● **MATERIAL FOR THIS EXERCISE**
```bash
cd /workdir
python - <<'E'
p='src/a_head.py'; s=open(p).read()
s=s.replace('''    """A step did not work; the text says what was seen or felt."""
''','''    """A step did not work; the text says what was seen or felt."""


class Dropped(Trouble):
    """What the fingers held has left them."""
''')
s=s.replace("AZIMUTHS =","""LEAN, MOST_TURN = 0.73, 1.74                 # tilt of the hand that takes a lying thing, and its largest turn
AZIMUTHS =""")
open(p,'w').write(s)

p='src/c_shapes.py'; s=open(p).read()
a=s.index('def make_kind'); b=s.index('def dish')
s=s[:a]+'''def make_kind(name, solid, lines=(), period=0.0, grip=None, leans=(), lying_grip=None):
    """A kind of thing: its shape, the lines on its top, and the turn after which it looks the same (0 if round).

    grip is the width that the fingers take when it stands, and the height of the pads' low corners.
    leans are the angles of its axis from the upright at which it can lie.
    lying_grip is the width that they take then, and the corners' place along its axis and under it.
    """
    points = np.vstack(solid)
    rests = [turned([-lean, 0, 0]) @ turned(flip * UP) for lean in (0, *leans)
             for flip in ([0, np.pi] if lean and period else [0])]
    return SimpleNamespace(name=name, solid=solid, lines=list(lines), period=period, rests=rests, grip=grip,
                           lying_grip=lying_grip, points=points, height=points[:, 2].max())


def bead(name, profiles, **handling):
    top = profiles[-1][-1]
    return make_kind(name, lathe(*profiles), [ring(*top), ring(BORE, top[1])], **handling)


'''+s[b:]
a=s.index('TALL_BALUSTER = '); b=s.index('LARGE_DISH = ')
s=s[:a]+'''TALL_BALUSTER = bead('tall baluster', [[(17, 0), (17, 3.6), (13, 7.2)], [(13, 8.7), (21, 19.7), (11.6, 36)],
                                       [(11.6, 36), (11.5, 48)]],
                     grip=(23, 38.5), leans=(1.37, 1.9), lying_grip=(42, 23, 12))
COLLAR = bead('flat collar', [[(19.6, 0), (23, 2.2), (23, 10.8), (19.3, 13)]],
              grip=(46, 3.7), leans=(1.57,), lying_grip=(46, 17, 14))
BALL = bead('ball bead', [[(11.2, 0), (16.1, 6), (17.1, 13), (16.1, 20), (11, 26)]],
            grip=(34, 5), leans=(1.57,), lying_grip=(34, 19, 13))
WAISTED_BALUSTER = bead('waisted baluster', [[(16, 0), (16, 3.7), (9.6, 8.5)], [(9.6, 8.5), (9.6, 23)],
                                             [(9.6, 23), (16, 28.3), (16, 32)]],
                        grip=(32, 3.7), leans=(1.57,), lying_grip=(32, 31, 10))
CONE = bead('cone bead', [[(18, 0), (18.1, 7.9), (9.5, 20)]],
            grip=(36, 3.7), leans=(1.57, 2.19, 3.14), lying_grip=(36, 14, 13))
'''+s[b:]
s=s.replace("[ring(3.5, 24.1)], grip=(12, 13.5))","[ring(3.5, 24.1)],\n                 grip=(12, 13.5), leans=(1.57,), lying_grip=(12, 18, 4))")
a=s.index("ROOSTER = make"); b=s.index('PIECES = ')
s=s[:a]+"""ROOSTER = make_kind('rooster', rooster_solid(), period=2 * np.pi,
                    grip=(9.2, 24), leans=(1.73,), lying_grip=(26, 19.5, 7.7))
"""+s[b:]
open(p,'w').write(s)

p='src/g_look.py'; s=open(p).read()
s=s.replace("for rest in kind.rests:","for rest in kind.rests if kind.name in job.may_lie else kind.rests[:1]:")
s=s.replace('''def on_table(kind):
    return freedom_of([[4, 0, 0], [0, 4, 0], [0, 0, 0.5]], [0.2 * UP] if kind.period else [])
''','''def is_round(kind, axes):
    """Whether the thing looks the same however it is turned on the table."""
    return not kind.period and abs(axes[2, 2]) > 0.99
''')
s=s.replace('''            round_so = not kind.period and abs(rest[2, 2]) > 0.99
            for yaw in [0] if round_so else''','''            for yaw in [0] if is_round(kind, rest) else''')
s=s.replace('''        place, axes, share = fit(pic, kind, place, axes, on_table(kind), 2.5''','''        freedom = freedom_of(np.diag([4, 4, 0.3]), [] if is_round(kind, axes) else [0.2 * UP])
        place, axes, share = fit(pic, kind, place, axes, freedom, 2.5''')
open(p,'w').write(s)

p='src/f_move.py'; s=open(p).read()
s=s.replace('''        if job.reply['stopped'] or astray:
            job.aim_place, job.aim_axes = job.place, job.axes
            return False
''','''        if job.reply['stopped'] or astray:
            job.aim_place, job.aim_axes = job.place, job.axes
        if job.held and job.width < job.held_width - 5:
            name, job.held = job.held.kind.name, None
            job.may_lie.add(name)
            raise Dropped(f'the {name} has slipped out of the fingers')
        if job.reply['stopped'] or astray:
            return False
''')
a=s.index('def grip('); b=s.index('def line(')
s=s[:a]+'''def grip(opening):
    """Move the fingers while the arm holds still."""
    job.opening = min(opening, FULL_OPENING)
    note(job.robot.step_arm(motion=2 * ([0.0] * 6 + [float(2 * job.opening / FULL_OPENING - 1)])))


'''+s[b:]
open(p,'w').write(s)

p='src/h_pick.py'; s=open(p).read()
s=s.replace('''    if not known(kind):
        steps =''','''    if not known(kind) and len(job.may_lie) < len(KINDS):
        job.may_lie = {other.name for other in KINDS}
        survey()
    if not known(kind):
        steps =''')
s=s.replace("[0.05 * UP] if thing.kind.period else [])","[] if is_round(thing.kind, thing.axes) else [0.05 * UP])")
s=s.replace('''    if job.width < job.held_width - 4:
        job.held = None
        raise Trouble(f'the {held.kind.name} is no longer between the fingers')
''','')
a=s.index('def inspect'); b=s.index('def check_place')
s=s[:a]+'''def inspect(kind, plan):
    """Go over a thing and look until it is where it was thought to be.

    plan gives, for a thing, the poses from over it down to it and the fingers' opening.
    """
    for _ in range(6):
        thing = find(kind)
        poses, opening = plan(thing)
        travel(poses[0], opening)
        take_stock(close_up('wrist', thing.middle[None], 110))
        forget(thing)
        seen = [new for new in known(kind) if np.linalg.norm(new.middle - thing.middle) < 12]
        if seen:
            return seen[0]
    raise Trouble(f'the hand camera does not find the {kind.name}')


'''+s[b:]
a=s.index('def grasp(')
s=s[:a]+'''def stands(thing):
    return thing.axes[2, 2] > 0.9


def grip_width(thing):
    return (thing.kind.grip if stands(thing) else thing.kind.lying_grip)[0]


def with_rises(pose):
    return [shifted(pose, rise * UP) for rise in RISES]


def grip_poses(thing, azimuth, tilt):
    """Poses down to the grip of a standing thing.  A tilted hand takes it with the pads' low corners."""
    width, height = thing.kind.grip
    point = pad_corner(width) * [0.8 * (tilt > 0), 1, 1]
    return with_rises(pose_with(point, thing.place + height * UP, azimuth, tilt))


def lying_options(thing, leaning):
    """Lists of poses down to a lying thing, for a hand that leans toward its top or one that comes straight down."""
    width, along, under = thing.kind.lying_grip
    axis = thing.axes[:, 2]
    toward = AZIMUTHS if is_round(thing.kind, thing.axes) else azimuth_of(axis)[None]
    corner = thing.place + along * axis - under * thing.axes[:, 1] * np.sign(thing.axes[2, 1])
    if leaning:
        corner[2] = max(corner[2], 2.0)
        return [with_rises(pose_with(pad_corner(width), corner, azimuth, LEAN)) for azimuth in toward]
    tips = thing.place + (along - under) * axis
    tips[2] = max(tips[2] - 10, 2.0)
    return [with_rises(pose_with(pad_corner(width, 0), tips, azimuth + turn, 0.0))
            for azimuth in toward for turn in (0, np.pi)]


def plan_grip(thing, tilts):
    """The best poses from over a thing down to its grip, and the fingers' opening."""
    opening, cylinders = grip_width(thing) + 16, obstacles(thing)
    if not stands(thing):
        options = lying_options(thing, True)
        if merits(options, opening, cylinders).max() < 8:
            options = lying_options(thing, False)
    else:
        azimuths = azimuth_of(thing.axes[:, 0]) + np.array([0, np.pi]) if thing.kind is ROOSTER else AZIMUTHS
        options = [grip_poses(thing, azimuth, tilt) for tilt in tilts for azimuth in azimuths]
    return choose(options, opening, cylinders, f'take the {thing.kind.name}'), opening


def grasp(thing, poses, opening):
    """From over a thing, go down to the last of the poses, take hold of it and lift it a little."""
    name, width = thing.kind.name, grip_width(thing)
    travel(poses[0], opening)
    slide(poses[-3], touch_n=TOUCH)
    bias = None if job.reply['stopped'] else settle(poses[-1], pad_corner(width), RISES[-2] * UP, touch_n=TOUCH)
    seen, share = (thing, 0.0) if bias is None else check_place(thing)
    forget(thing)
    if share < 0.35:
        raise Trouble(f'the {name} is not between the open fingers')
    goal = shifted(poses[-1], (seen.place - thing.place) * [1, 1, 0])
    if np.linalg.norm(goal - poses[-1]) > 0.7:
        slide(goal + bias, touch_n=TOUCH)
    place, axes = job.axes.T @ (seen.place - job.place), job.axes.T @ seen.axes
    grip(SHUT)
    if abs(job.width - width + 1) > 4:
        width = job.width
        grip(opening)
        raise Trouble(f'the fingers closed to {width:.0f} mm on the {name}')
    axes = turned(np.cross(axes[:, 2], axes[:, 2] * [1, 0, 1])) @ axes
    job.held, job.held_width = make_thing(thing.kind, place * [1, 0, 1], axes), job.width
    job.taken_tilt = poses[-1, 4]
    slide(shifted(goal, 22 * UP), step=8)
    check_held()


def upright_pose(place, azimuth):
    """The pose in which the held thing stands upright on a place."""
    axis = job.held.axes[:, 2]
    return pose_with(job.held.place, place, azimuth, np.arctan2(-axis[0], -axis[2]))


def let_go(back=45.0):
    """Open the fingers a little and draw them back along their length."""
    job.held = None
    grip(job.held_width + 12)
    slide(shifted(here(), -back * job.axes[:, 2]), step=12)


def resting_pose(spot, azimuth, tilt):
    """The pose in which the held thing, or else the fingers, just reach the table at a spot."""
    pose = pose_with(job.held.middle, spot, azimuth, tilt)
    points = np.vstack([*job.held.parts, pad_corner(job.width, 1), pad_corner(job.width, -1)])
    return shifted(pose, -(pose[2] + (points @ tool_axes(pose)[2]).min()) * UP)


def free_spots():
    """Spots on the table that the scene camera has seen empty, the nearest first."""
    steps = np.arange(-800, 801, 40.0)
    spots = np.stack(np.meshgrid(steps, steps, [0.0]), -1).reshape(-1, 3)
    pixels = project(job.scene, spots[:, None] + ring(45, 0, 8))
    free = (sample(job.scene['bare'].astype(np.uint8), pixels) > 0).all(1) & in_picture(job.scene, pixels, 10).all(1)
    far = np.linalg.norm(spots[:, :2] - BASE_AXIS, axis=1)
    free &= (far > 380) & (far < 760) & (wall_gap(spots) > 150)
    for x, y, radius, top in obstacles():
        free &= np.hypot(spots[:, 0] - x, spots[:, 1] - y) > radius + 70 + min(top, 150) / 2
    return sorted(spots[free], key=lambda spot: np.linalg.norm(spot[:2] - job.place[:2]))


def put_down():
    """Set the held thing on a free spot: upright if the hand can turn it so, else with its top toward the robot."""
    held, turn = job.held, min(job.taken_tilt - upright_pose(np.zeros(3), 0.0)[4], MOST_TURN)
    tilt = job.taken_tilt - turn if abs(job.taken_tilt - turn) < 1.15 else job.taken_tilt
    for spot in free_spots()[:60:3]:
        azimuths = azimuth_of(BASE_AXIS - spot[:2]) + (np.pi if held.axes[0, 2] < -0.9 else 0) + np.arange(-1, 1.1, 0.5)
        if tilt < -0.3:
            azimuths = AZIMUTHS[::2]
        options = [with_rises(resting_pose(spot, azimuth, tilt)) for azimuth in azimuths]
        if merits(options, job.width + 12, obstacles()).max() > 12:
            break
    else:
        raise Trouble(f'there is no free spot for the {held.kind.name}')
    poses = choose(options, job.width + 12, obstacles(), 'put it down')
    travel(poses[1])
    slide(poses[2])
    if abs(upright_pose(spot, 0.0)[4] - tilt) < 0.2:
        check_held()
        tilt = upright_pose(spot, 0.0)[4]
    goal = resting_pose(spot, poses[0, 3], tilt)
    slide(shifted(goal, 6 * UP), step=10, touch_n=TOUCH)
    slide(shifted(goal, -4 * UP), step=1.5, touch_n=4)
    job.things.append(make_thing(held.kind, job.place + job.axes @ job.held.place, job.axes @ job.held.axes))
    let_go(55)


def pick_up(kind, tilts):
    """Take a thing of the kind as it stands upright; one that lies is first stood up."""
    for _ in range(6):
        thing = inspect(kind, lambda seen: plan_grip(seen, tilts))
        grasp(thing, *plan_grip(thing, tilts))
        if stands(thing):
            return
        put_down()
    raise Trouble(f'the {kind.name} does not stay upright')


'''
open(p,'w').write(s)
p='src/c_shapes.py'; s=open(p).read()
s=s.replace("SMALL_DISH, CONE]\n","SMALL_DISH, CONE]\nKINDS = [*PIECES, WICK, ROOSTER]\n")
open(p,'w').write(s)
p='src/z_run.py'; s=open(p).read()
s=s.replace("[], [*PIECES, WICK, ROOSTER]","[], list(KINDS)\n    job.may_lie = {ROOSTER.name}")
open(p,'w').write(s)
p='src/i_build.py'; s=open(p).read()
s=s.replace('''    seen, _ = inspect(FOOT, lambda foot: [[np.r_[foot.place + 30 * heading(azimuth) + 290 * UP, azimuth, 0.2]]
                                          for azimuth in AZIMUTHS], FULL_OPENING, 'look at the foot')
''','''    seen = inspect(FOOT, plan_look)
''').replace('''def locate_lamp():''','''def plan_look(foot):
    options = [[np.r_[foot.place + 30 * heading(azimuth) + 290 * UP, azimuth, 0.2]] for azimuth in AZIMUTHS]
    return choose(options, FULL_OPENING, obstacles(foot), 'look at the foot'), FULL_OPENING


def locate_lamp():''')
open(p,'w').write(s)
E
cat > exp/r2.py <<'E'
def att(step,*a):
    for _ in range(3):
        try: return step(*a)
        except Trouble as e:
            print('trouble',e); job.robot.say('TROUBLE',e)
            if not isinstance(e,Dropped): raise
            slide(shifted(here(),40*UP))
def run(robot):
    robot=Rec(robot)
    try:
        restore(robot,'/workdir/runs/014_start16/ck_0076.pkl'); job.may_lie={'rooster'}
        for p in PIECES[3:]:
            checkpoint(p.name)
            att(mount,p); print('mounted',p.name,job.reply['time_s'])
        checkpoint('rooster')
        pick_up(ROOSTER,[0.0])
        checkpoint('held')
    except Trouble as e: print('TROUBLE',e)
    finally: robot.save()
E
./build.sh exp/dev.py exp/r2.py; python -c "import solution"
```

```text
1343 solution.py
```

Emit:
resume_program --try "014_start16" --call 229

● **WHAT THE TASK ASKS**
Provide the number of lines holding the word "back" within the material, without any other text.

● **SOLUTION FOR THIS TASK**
3